Literatura de terraza

Hace tiempo se decía “de garaje” para referirse a música y otro tipo de manifestaciones artísticas. Se supone que hacía referencia al lugar donde tenía lugar el alumbramiento de la creación. Y también se supone que todo el mundo tenía un padre que le prestaba un garaje para tocar con los colegas, o para colocar el samovar y el quinqué.
Pero ahora una simple plaza de garaje puede valer 9 kilos y una vivienda con un garaje tipo peli americana (o sea, un pedazo de chalet) doscientos, por decir una cifra (el sueldo de un hombre durante 75 años). O sea, que hace ya tiempo que la gente que quiere ganar espacio en la vivienda lo hace utilizando la terraza. La chapan con cristales esmerilados y pun, una habitación más. Como resulta complicado meter un grupo de rock en una terraza de cuatro metros cuadrados, los jóvenes músicos acaban tocando en diminutos locales de alquiler bajo tierra o en pequeñas megalópolis urbanas. Pero el samovar sigue cabiendo en la terraza. O en su defecto, una computadora de oferta en el Media Markt. Por setecientos pavos y dos mil quinientos para acondicionar la terraza, se puede montar una torre de marfil para un futuro escritor (o inadaptado social internauta). En cualquier caso, es una inversión rentable. La terraza puede transformarse de la noche a la mañana. Lo que antes era un criadero de pulgones para los geranios, pasa a ser un agujero de gusano que se traga a los invitados de los hijos. Cuando Borjita, el del sexto, llama a tu puerta, le endosas una bolsa de gusanitos, un joystick y unas gafas 3D, y luego sigues durmiendo la siesta.

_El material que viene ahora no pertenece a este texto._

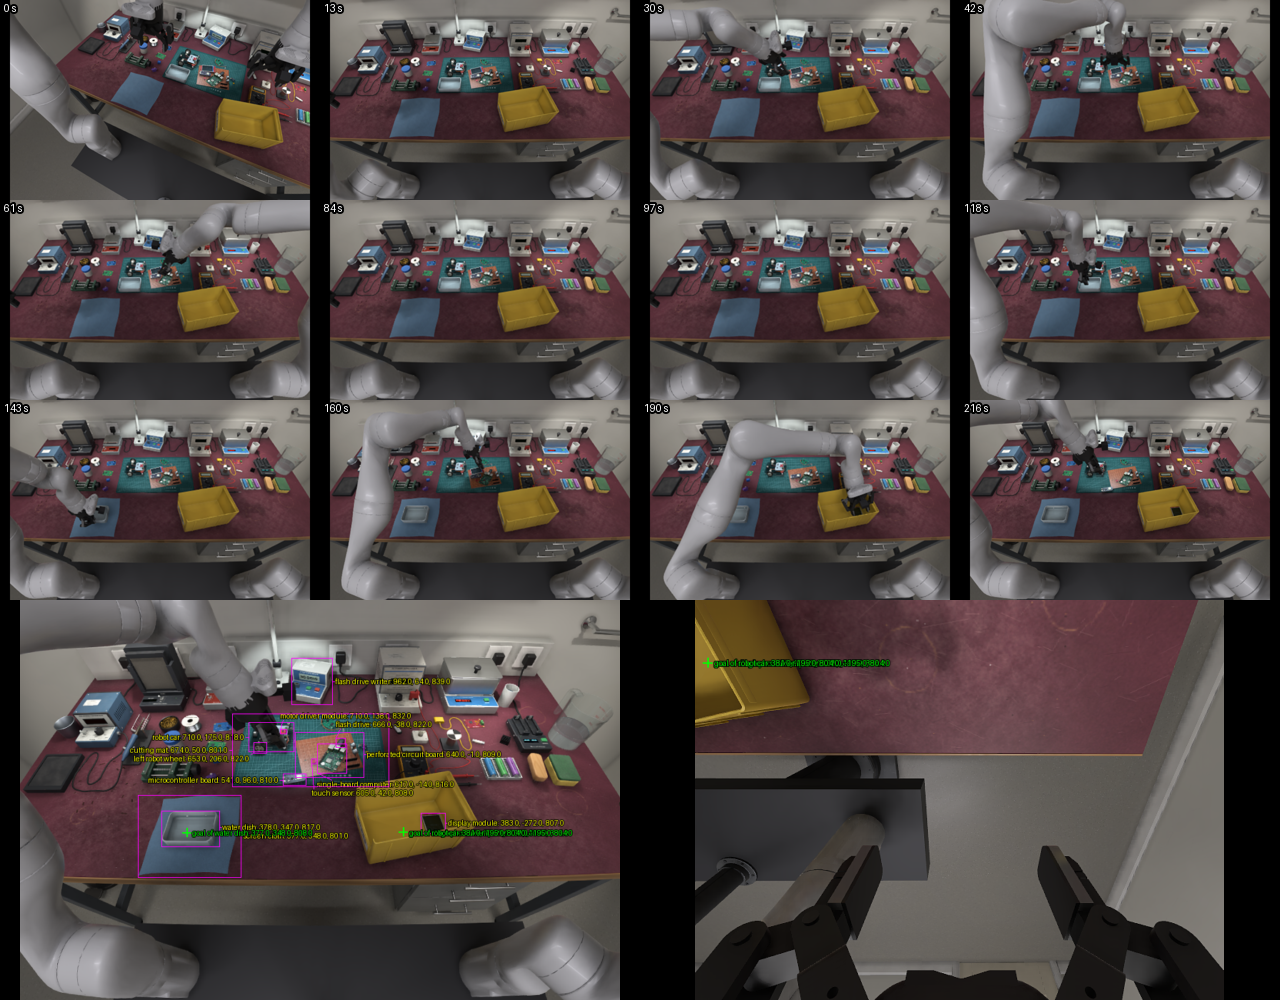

Eso sí, como pete el ADSL y haya que reiniciar el router, te jodes y te despiertas, rellenas el bol de patatas fritas, te interesas por la “baja por depresión” del padre de Borja y te tomas un bisolvón para ver si se te quita eso que es una mezcla de dolor de cabeza, embotamiento y moqueo generalizado. Los niños te miran con cara de póker cuando hablas de forma entrecortada, se nota que te falta el aliento (que huele a morapio) y se encogen de hombros cuando les preguntas cuándo termina el próximo trimestre. Estás congestionado, al borde del desmayo. Olvidaste bajar la calefacción antes de sobarte en el sofá. Ellos, como están en la terraza, llevan jersey de cuello vuelto y calcetines gordos. Tú notas sudores fríos cada vez que entras y sales de la habitación del samovar, y entonces te preguntas cuántos vatios gasta el monitor de la computadora, tantas horas encendido, y si no se estropeará antes de tiempo por el uso excesivo.
Piensas en la posibilidad de apagar la computadora y plantear un juego de mesa “manual”, como si fueras el padre de los Brady, pero notas cómo te baja la tensión, te sientes palidecer y sólo te quedan fuerzas para rezar por que el reinicio del router sea exitoso.
Rex, el perro policía, está tras la pista en el telefilme que te acompañaba durante la siesta. Es el tercer capítulo. Las siete y media de la tarde. No te vas a poner ahora a hacer un puto sandwich de jamón y queso.
Finalmente, te das por vencido. Comprendes que es mejor ser un punky de perro y flauta que cancerbero de una habitación de literatura de terraza, pero ya es demasiado tarde. Has invertido tus tres mil pavos en la terraza.